Todernst führte uns Corinne hinter das Krankenhaus, wo drei von Maultieren gezogene Wagen mit in Khaki gekleideten Leichen gefüllt waren, die eine Siesta ohne Ende hielten. »Man kann mit den Problemen Pasalas nicht fertig werden, indem man auf einen anderen Kanal schaltet, Tom«, stellte sie nüchtern fest, und anstelle meines Entsetzens trat Schuldbewußtsein und die sehnsüchtige Vision von Boulder Colorado im Frühling – wodurch natürlich mein Schuldbewußtsein zunahm.

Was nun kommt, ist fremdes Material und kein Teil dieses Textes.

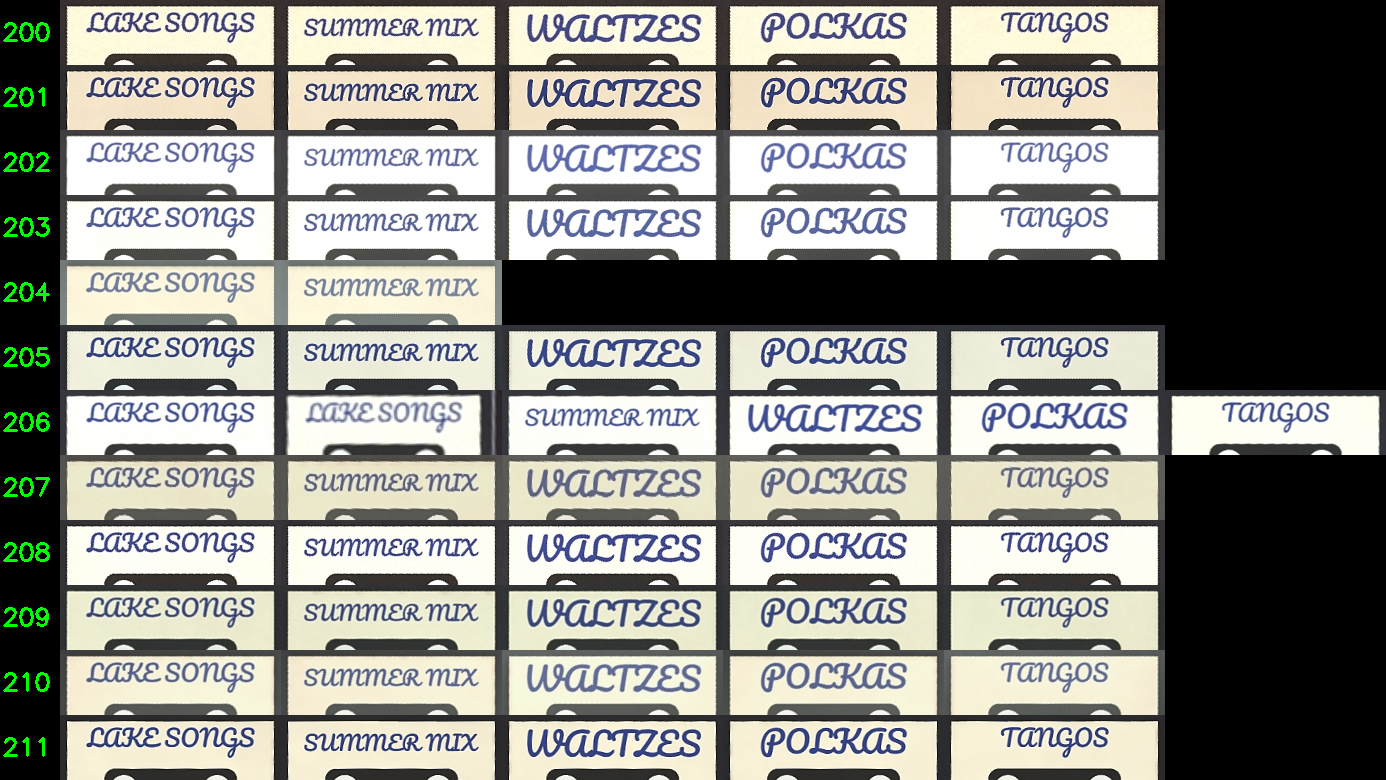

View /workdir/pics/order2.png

Wir aßen an diesem Abend in der mißglückten Nachahmung eines Cafés, aber das Essen war genießbar und die Musik überraschend gut. Da die beiden Frauen einander jahrelang nicht gesehen hatten, war ich nicht darüber erstaunt, daß ihnen der Gesprächsstoff nicht ausging. Und es ging immer wieder um El Supremo.
»Angeblich vertritt er die gerechte Sache«, erzählte uns Corinne beim Kaffee, »und ich kann diese Behauptung nicht widerlegen. Aber im Krankenhaus häufen sich die Nebenprodukte seiner Sache, und ich habe genug von Revolutionen. Seit Villega Mirandas Bruder erschießen ließ, ist es schlimmer denn je zuvor.«
»Mein Gott, wie ist es denn dazu gekommen?« fragte ich.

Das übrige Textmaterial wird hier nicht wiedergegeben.